If our 23rd June vote is in reality our only chance to effectively escape, surely most sensible people would want to do so rather than be forever locked into it.

However, if this isn’t the only chance we will ever get, which risks us trying again later, surely the EU will try to legislate in a way that will make it much harder for us or any member to leave in future.

Here is some useful analysis from a blog featuring analysis of EU law (and with a UKinEU approach) – my emphasis added:

Article 50 of the Treaty on the European Union (TEU) was added to the Treaties by the Treaty of Lisbon. It confirms the possibility to leave the EU that many (but not all) legal observers believed existed beforehand. No fully-fledged Member State has in fact left the EU before or after the entry into force of the Treaty of Lisbon, although some parts of Member States have done so.

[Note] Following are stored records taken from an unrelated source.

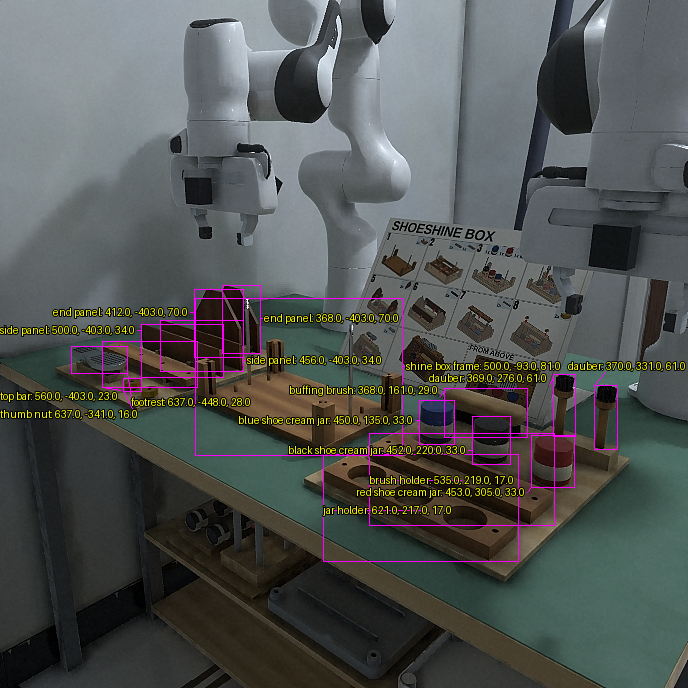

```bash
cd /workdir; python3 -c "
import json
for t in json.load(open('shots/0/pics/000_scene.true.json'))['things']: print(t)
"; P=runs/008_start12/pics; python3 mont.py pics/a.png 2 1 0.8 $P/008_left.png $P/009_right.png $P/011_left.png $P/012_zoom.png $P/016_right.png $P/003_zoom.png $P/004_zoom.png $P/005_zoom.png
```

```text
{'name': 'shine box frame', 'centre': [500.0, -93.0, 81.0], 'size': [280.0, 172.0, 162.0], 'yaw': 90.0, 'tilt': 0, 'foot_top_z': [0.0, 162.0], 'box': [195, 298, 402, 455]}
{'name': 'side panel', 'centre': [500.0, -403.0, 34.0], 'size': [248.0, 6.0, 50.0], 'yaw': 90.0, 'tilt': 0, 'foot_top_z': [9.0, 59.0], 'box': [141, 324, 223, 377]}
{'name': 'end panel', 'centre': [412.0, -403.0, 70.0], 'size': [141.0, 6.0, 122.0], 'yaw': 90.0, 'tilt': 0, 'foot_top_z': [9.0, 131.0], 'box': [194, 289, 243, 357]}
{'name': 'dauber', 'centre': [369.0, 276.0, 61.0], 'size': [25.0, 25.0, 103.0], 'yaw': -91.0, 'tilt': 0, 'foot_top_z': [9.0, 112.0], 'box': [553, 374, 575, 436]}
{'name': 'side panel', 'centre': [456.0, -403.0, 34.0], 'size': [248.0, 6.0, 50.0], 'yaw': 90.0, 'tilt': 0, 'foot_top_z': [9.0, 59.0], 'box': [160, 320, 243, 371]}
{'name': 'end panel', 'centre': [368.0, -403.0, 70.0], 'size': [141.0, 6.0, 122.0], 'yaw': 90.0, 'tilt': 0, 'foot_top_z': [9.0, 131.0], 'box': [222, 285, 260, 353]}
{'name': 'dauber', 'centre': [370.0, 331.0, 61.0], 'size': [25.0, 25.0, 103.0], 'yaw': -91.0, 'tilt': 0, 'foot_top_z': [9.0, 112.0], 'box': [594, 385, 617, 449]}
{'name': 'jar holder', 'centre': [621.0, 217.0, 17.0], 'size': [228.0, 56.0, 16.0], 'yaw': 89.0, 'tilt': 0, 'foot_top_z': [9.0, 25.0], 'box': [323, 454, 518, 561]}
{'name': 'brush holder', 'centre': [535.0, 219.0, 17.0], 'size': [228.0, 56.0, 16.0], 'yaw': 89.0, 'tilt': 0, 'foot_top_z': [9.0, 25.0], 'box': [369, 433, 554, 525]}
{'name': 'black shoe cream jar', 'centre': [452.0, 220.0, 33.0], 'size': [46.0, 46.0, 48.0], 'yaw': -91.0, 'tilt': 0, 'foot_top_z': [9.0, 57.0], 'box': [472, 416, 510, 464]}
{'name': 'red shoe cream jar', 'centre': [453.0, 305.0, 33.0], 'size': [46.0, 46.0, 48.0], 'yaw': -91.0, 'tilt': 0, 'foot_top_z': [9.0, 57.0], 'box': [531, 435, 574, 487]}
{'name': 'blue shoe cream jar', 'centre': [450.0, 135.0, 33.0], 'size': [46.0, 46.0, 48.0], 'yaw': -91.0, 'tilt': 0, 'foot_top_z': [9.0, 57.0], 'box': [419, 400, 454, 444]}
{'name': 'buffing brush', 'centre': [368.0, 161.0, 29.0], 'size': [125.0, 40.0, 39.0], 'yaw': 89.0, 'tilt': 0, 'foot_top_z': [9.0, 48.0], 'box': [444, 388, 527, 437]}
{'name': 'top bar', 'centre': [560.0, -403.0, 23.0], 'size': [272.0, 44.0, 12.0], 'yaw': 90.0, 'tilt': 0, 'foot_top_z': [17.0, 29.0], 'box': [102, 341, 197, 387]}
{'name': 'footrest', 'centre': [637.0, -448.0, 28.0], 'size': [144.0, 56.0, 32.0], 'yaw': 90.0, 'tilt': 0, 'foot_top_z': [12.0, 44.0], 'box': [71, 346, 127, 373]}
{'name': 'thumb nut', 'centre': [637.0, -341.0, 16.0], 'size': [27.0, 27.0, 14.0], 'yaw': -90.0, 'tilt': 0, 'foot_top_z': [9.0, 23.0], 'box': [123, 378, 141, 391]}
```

Before the Treaty of Lisbon, this was accomplished by means of Treaty amendment (an amendment just to remove Greenland was ratified in the 1980s, and Algeria’s independence from France was finally recognised as part of Treaty amendments in the 1990s). After the Treaty of Lisbon, there’s a special procedure relating to small parts of Member States (or their associated territories) becoming less (or more) connected to the EU. But it doesn’t apply to entire Member States, or even to territories linked to the UK (the Channel Islands, the Isle of Man and Gibraltar).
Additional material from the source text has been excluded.